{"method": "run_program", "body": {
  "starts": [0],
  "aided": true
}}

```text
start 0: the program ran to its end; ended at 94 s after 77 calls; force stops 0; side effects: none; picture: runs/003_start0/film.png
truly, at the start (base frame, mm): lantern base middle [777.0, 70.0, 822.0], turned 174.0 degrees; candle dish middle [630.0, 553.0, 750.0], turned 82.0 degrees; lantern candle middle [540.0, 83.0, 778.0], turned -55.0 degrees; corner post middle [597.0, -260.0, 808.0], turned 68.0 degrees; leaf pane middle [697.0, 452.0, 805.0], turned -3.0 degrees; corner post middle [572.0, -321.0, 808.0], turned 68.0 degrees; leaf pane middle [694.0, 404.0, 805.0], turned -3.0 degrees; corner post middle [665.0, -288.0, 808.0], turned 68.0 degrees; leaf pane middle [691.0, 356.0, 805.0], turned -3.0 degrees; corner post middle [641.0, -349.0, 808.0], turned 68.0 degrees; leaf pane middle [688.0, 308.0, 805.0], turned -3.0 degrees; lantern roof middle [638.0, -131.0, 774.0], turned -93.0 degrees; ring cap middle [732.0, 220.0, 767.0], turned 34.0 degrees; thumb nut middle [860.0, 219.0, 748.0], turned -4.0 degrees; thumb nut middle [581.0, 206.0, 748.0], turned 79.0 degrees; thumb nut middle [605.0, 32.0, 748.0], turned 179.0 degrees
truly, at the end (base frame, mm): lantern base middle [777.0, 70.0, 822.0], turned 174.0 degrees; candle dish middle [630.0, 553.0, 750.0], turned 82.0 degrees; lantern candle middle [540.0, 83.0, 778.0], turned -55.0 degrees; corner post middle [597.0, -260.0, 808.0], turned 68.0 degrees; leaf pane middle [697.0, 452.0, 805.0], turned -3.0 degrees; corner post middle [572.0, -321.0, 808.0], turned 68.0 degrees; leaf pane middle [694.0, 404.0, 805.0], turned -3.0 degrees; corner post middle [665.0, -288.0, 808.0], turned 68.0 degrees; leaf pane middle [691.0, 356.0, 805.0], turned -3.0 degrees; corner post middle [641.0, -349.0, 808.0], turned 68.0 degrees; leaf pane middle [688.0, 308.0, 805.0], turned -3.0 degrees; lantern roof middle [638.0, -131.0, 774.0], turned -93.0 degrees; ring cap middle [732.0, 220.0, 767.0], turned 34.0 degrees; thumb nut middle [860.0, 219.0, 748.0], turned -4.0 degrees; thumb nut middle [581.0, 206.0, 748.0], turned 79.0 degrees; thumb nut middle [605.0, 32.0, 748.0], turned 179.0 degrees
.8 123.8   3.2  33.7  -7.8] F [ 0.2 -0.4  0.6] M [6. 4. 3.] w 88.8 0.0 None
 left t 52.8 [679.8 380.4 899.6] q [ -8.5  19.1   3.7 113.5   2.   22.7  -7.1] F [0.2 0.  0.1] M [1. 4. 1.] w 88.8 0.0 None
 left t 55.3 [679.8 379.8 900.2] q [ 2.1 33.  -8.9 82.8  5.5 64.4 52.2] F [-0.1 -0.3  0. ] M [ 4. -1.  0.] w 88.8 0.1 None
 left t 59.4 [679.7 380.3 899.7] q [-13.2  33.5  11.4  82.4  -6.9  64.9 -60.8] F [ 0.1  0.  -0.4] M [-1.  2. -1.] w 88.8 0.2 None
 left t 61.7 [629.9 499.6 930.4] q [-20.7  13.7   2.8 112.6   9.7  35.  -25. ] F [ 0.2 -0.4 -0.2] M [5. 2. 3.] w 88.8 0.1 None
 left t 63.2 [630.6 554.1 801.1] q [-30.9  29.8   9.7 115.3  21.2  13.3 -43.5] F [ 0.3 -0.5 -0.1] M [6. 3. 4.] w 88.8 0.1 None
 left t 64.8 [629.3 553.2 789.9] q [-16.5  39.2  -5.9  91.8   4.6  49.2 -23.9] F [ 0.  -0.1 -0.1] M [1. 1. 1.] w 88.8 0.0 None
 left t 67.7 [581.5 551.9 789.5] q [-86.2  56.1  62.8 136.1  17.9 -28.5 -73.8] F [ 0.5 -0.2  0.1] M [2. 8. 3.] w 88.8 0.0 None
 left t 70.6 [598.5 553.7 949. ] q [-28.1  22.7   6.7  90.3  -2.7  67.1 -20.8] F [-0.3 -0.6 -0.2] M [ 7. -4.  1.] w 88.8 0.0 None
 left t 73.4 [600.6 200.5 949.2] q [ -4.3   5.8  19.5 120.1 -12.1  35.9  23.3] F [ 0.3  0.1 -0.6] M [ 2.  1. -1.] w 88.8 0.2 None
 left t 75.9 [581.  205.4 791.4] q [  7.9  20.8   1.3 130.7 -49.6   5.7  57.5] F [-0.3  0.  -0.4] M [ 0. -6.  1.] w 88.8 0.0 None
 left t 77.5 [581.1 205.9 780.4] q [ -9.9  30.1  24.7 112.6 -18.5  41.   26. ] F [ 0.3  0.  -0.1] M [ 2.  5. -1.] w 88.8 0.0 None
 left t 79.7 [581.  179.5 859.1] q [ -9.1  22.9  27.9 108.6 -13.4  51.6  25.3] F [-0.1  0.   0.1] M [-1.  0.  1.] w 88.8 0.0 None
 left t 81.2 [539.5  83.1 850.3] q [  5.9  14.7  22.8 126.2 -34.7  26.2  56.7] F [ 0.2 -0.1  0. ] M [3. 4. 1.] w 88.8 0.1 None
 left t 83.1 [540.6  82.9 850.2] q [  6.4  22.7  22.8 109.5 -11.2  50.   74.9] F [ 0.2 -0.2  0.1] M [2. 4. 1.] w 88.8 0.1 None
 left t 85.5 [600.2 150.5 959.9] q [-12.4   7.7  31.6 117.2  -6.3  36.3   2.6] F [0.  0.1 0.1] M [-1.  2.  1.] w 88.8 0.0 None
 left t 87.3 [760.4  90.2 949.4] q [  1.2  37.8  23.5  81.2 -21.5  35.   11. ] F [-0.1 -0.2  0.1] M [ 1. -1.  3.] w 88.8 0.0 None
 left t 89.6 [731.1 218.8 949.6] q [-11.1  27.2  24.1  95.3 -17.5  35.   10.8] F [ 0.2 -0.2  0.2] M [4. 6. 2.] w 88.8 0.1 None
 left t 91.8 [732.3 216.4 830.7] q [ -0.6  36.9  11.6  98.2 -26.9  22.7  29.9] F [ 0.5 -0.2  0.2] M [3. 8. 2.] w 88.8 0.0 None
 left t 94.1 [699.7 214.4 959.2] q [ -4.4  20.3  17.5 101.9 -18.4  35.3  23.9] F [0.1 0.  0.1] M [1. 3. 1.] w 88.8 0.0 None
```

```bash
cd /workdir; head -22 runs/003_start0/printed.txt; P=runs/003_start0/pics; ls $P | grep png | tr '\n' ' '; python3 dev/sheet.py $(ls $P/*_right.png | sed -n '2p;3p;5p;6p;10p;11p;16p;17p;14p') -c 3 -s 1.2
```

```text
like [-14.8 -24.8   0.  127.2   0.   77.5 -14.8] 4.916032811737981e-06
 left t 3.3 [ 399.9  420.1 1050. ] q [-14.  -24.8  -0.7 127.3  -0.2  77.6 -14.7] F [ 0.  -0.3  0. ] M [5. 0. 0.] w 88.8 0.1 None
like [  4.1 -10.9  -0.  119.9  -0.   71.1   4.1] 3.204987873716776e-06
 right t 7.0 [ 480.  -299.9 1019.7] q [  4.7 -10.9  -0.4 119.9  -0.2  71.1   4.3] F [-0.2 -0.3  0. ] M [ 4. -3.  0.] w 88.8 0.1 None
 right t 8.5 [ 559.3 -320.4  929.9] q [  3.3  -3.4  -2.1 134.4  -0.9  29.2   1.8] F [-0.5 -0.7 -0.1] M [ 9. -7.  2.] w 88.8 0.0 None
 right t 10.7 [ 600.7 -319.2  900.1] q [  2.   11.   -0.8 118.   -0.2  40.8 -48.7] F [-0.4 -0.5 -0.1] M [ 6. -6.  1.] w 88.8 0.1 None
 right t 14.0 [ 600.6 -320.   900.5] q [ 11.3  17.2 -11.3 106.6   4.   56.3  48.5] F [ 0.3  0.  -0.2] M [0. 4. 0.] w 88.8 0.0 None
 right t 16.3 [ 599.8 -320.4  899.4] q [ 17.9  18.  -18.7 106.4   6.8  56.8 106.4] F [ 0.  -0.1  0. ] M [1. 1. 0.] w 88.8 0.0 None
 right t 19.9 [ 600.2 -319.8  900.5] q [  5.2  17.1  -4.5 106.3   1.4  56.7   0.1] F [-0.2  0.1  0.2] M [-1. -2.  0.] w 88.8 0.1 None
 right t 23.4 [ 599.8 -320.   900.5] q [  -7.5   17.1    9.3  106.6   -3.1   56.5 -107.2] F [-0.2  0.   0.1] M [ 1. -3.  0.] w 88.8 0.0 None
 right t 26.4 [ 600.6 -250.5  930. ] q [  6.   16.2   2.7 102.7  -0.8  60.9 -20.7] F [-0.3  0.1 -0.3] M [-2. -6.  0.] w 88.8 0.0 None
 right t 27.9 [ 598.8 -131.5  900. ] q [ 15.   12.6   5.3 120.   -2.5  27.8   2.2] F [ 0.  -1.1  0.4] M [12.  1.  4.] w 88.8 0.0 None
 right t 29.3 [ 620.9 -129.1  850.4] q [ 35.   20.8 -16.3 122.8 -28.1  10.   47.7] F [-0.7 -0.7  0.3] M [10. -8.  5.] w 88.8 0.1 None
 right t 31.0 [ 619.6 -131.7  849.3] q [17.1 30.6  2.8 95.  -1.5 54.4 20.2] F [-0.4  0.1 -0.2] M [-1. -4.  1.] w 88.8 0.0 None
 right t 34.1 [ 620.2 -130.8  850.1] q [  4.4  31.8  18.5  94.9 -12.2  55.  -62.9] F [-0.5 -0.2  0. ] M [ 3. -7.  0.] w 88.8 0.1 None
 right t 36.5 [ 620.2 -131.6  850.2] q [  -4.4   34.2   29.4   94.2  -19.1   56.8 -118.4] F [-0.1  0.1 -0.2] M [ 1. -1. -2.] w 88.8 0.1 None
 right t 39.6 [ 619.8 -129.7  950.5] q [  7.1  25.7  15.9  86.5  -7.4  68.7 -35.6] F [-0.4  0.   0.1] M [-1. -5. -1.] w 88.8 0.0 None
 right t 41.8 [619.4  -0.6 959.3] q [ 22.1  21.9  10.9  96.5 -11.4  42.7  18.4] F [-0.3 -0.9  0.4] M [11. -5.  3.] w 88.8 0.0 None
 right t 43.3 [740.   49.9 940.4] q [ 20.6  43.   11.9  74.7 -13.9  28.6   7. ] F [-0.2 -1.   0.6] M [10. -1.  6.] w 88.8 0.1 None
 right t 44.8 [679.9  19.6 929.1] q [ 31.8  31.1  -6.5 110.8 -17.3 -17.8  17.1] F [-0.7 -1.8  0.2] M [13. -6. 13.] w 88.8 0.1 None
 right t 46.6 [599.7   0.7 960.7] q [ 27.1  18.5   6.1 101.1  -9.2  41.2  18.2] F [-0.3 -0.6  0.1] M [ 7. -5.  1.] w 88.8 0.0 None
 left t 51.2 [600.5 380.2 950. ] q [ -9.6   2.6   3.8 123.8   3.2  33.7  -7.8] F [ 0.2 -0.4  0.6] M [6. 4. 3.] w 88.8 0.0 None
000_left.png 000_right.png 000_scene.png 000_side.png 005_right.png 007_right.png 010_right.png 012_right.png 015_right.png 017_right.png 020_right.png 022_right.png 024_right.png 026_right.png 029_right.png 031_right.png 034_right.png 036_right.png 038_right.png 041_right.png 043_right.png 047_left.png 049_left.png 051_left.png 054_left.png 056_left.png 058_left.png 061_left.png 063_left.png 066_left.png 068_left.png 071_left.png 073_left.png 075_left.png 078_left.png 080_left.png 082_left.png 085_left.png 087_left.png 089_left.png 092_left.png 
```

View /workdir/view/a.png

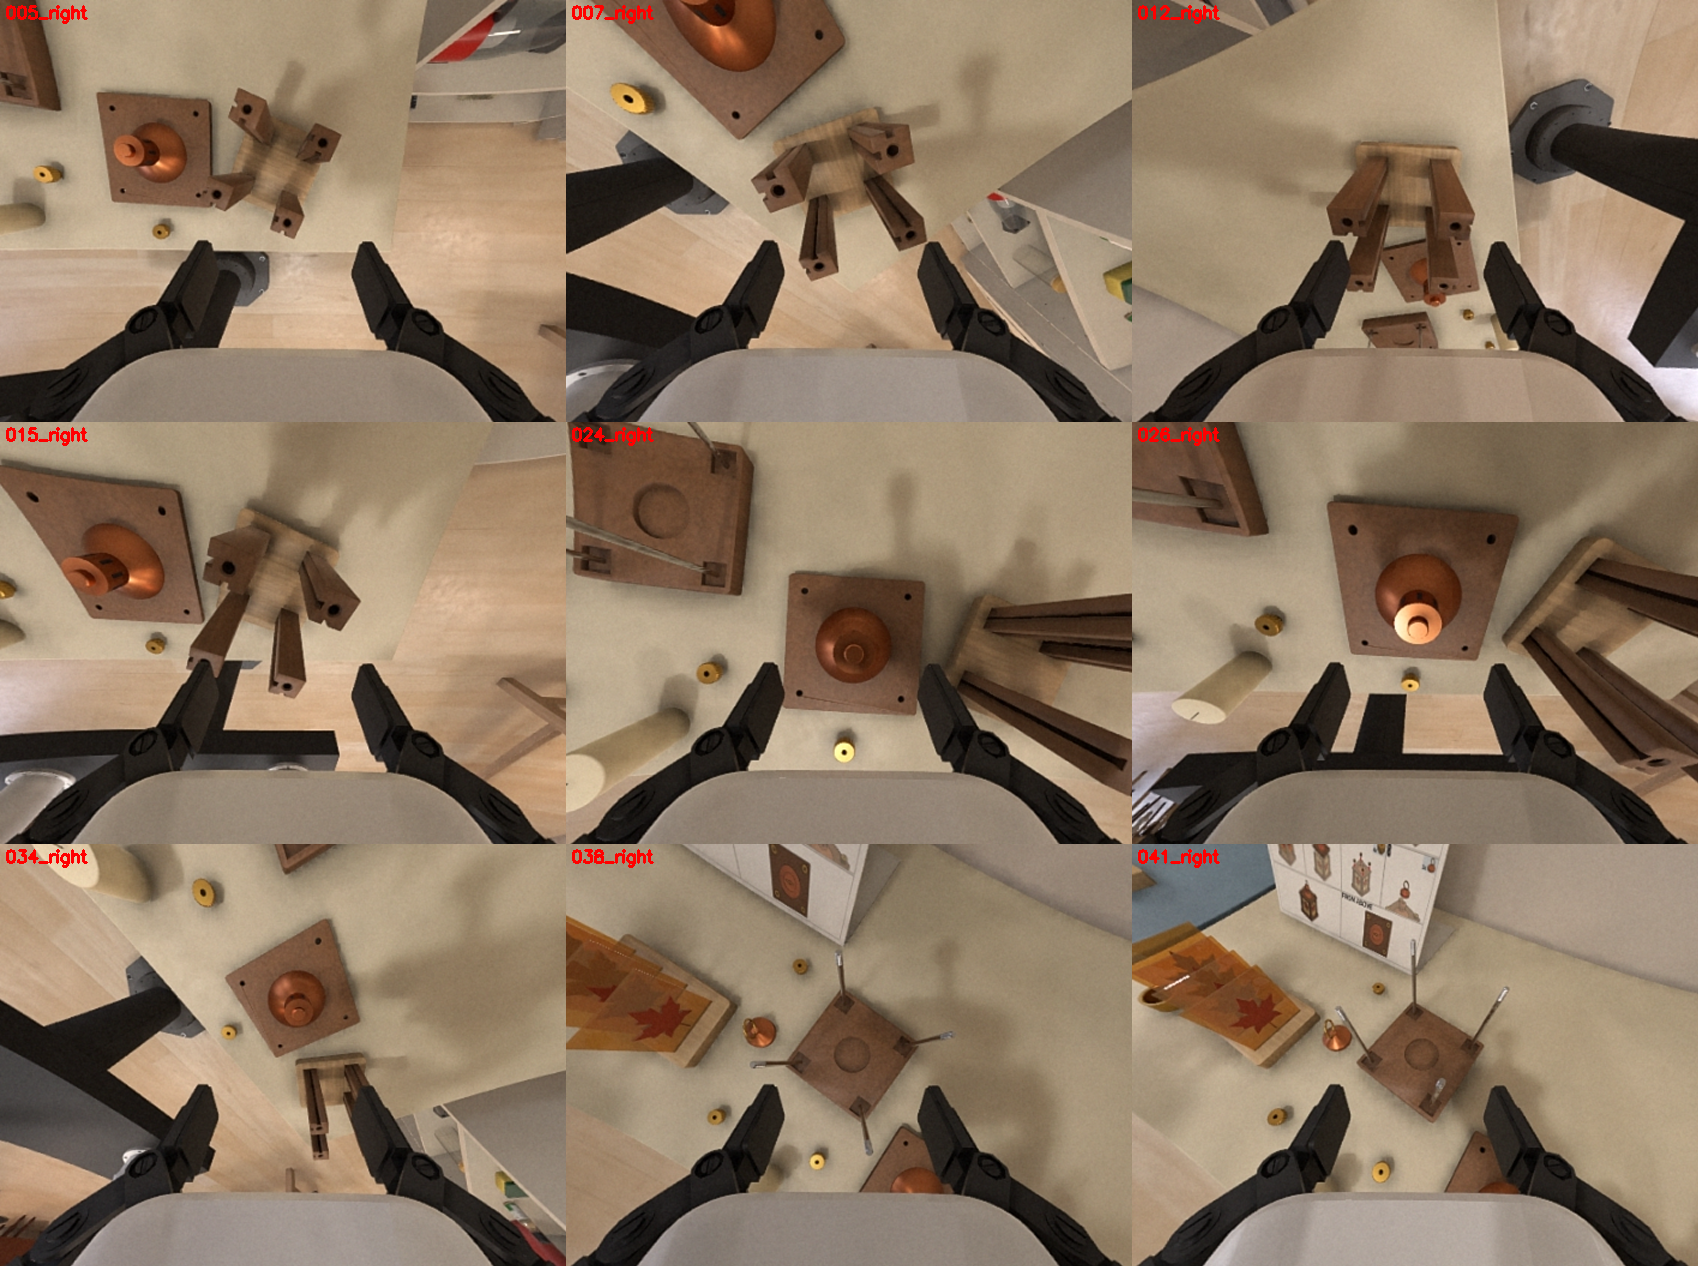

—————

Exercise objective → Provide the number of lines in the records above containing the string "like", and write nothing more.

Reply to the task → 2